糟谷議員は、この答弁を聞いて、こう発言しています。
「その差をできるだけ小さくするということはぜひやっていただきたい。私が調べたところだと、決して大きな学校と小さい学校という差じゃなかった。これは大体規模が同じくらいの学校でも差が生じているのですね。宿泊費にすごく差があるんですよ、よく細かく見ると。そういうことも含めて、時期とかがあるかもしれない、だけれども、人数ではないということ、そのへんをよく見ながら、決してそれを良いとは思わないから言うのですが、公平な負担に是正していただくよう、求めておきます」
■他にも修学旅行に関しては多くの問題が
今記事の冒頭で、修学旅行(特に中学校)については、行先の決め方や日程、あるいは先生方の超過勤務など多くの問題があると述べました。ひとつひとつの問題については、別途情報公開請求もおこなっている最中でもあることから、ここでは重要なポイントを指摘し、次回以降、ブログ筆者が知り得た情報をお伝えしていきます。
[行き先と日程]
小学校がおおむね前年度に学校側が次年度の日程や行先を決めるのに対して、中学校は2年前にすでに日程が「決められて」います。

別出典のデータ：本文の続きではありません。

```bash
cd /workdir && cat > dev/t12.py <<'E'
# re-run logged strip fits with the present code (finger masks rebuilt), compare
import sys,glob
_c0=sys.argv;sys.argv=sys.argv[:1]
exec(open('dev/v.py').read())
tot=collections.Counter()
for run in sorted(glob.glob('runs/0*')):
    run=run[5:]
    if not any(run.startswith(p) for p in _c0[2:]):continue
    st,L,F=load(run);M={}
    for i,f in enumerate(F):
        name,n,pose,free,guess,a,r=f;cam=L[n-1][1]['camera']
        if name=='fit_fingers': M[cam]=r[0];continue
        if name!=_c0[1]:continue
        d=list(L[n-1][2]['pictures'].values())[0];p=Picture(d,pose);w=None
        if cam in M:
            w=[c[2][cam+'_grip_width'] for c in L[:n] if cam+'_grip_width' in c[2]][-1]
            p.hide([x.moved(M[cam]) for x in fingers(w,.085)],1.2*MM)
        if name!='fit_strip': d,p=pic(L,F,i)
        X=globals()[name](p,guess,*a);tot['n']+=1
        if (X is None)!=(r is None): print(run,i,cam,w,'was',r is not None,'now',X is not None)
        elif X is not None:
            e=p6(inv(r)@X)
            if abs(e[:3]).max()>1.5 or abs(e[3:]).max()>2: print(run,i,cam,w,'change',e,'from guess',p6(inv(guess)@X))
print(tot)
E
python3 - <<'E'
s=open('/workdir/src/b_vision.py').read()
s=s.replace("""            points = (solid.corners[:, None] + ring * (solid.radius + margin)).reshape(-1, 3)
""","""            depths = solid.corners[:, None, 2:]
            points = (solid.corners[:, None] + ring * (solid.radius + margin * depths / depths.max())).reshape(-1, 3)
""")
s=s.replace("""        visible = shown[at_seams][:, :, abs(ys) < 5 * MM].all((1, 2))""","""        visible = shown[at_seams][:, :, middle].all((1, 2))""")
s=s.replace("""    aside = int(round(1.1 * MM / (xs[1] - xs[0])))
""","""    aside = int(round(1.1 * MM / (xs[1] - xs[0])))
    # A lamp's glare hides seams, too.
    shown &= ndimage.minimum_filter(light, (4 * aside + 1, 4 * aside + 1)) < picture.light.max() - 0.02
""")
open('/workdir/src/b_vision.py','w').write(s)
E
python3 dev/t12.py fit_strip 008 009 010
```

この経緯について情報公開請求を求めたところ、「文書不存在」の処分となりました。その通知文書には備考欄に次の記述があります。
「小・中学校ともに、予定を立てる際または申込む際に、校長・教頭・教務主任等が口頭で確認しているため、文書は不存在。」
この文言はよく読むと、まさに修学旅行に関する「不都合な真実」が隠されていると考えられます。中学校が修学旅行の実施時期の2年も前に「申込む」とは、いったいどういうことなのか。
ブログ筆者は、このことについてある「仮説」を持っていますが、それについては、新たな事実が判明した時点でお伝えいたします。
[超過勤務の問題]
想像するのは比較的容易だと思われますが、とりわけ中学校の修学旅行の引率をする先生方は大変です。朝早くの集合時刻になる前から生徒の集合場所で待ち、現地での生徒の就寝後の打ち合わせなど、休む暇はありません。その緊張が生徒の解散時刻まで続きます。
具体例として、大石南中の先生方の修学旅行中の勤務実態を見てみると、「修学旅行に関する実績簿」によれば、初日から 17・17・13時間となっています。正規の勤務時間は7時間45分×3日=23時間15分ですから、差し引きで23時間45分超過していることになります。
この超過時間は、「勤務の割り振り変更」として修学旅行から8週間以内に振り替えることになっていますが、実際のところは、やむを得ず夏季休業中になってしまいます。
ここで、あり得ないことですが、振替時間の「値切り」がおこなわれるのです。前の例で示した大石南中の場合は、23時間45分超過にもかかわらず、割り振り変更は12時間のみ、とされてしまうのです。
実は、これは市内で一律になっていることから、校長たちが示し合わせて「割り振り変更時間の値切り」をしたと容易に推測できます。
このように、修学旅行をめぐっては、様々な問題があります。市議会の糟谷質問にもありましたが、ブログ筆者は「なぜ行き先が京都・奈良でなければいけないのか」ということに強い関心を持っています。
そのことも合わせ、修学旅行の問題については今後もお伝えしていきます。